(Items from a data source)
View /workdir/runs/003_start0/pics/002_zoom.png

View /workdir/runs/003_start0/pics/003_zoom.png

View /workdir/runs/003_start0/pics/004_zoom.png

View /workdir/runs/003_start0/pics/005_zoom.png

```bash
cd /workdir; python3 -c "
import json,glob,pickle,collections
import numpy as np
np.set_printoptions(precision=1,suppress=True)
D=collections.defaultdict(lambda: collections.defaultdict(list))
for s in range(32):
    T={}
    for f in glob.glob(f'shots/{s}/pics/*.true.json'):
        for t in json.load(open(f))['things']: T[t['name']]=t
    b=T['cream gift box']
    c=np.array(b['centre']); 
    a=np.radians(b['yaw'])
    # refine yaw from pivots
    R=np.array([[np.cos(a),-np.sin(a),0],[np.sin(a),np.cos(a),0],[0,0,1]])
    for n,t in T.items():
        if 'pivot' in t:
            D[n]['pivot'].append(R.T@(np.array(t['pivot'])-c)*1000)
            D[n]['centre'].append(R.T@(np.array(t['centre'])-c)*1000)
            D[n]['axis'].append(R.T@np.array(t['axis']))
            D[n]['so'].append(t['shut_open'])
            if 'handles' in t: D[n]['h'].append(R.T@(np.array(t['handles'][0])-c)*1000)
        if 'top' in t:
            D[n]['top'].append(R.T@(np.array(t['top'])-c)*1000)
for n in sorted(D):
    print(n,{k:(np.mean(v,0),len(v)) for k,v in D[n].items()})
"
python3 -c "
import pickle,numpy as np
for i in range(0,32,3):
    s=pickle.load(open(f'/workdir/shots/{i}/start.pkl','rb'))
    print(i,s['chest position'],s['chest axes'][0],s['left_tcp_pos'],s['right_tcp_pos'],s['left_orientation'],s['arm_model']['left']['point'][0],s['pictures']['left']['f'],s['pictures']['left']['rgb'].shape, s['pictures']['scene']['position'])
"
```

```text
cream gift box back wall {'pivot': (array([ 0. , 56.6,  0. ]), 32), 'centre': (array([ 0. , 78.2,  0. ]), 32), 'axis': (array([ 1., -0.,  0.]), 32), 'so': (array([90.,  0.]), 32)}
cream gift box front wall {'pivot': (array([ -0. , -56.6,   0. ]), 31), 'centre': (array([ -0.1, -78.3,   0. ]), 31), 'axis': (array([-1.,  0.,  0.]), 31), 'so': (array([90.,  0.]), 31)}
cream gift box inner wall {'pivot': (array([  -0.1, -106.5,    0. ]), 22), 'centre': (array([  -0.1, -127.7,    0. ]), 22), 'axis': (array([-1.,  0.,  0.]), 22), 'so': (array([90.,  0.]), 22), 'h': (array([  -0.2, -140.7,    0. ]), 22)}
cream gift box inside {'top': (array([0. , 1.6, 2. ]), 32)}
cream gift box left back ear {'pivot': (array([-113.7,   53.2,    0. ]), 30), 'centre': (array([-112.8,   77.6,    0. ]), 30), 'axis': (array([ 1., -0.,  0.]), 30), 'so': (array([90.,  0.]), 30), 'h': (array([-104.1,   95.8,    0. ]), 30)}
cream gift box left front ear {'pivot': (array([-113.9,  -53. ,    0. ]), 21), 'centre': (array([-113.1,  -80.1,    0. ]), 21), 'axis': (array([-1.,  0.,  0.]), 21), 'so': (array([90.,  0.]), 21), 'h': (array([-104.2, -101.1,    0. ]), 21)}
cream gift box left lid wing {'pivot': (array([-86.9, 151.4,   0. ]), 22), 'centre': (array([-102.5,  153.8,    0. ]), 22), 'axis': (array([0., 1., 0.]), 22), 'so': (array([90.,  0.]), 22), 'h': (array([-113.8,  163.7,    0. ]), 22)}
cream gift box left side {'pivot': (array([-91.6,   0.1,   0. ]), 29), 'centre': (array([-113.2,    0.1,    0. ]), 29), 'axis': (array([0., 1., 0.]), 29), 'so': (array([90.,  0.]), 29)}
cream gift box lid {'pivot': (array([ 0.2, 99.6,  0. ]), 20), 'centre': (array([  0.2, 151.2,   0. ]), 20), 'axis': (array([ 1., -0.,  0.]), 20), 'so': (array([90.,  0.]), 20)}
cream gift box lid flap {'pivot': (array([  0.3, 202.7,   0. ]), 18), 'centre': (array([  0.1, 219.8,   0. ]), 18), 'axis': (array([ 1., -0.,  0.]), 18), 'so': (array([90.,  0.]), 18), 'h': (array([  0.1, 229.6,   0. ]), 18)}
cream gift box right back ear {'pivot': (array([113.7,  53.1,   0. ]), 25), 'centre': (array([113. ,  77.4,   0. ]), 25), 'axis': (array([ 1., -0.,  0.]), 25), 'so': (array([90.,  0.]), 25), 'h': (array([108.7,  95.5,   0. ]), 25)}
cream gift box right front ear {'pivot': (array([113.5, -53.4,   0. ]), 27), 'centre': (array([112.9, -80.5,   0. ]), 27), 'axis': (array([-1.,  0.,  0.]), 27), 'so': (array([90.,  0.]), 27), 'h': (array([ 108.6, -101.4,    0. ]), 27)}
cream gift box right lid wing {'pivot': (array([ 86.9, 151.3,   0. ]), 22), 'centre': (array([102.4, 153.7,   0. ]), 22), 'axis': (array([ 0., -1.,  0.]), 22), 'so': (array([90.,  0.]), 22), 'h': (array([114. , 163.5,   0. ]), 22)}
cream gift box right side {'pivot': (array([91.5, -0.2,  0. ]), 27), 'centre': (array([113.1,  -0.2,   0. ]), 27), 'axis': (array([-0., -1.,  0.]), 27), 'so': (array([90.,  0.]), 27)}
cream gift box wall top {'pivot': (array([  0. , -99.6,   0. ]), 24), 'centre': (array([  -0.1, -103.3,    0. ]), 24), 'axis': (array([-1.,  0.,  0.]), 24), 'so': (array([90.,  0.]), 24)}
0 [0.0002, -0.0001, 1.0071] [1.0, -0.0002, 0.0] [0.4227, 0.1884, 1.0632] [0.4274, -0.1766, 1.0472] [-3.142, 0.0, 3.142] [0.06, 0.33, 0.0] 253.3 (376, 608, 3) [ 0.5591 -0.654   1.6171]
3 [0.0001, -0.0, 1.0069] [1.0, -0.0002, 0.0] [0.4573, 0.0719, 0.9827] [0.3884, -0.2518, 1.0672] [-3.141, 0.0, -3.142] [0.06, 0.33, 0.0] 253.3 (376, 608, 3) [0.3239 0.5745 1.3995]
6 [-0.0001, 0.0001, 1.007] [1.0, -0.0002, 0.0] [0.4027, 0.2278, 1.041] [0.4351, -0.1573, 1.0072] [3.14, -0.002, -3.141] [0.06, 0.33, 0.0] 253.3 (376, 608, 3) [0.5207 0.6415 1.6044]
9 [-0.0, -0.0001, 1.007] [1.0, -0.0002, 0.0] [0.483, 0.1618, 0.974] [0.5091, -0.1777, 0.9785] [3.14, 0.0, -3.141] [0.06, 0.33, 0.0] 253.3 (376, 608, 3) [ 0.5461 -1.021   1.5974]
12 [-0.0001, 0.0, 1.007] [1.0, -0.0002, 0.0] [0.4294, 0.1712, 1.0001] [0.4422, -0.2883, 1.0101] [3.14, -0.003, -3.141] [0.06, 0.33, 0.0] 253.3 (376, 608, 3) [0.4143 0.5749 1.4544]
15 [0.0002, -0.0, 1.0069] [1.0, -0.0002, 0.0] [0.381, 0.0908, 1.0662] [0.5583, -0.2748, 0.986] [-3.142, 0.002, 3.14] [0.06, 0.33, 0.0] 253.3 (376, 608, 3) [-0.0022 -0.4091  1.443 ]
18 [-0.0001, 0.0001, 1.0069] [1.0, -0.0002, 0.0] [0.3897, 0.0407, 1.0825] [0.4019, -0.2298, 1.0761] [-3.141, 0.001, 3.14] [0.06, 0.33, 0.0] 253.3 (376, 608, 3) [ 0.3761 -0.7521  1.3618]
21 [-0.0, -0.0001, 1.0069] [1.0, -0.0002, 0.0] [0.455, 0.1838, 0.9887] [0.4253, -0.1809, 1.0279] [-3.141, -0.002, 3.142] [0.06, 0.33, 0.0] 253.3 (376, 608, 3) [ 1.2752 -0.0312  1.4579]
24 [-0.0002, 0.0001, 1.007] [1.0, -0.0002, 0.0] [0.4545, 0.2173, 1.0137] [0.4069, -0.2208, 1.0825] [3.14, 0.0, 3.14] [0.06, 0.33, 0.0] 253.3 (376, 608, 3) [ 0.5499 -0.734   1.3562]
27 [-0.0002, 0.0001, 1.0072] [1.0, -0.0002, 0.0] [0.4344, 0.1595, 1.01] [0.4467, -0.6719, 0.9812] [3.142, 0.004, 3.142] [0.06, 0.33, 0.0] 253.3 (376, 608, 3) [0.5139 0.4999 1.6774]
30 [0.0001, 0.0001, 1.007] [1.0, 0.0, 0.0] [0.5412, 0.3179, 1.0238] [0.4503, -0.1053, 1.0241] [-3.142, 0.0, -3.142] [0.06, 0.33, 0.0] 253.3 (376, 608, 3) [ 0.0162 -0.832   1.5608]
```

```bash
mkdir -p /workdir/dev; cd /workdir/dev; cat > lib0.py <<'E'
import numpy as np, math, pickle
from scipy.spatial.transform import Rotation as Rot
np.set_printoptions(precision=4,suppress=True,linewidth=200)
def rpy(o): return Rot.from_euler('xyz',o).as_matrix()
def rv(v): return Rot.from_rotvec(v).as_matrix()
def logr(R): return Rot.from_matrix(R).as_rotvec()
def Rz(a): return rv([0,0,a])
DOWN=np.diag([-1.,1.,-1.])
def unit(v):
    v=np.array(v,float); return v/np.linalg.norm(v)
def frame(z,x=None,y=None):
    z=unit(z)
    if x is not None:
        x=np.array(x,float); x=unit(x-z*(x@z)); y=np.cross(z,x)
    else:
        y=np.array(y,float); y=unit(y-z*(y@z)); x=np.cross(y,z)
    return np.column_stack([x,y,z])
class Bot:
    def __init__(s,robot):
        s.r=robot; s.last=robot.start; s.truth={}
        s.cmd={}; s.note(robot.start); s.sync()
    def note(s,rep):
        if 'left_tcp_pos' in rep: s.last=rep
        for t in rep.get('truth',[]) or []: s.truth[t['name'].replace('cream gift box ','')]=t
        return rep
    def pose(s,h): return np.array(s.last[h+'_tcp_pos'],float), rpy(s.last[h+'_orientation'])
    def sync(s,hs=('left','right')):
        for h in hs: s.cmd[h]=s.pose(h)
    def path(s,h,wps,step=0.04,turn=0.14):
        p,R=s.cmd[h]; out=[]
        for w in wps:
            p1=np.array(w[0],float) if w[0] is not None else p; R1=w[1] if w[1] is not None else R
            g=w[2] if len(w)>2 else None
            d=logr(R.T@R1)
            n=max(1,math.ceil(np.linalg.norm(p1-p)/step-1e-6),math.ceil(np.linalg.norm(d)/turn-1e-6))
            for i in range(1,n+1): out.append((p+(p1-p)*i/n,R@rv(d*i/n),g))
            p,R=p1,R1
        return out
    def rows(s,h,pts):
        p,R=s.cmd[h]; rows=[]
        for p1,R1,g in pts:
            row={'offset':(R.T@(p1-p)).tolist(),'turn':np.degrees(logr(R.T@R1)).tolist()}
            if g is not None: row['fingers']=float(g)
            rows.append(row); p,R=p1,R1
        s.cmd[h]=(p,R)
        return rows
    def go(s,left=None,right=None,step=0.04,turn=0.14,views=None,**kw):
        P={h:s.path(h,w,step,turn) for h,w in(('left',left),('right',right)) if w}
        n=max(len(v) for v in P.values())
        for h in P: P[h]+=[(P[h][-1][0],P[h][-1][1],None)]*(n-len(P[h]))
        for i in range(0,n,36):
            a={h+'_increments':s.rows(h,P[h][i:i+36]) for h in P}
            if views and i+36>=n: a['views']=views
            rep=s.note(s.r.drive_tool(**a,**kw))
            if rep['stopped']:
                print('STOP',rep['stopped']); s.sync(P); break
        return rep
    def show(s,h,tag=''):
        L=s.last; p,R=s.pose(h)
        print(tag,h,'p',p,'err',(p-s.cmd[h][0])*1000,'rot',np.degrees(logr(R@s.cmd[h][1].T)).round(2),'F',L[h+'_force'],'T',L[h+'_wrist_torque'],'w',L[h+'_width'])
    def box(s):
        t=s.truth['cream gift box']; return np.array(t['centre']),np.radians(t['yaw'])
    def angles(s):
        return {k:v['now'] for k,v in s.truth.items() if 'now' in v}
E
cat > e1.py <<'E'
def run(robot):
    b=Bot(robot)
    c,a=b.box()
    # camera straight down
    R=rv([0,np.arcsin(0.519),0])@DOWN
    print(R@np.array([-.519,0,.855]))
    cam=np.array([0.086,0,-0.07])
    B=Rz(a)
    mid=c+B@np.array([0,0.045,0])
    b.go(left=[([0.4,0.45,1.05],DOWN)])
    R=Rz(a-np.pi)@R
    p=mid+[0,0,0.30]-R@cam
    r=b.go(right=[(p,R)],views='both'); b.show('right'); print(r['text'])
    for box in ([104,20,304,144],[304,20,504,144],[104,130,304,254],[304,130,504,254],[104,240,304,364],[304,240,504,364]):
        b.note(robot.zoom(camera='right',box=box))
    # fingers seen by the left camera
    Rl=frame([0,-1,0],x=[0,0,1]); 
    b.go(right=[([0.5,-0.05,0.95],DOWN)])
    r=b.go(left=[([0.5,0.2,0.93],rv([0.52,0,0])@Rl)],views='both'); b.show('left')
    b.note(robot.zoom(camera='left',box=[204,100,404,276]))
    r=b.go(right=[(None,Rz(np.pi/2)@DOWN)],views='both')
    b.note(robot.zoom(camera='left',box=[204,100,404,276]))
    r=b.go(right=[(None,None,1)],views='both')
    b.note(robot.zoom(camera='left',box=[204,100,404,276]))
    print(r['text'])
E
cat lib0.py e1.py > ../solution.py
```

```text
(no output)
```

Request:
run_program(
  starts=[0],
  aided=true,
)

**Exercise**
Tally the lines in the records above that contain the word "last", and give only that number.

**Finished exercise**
4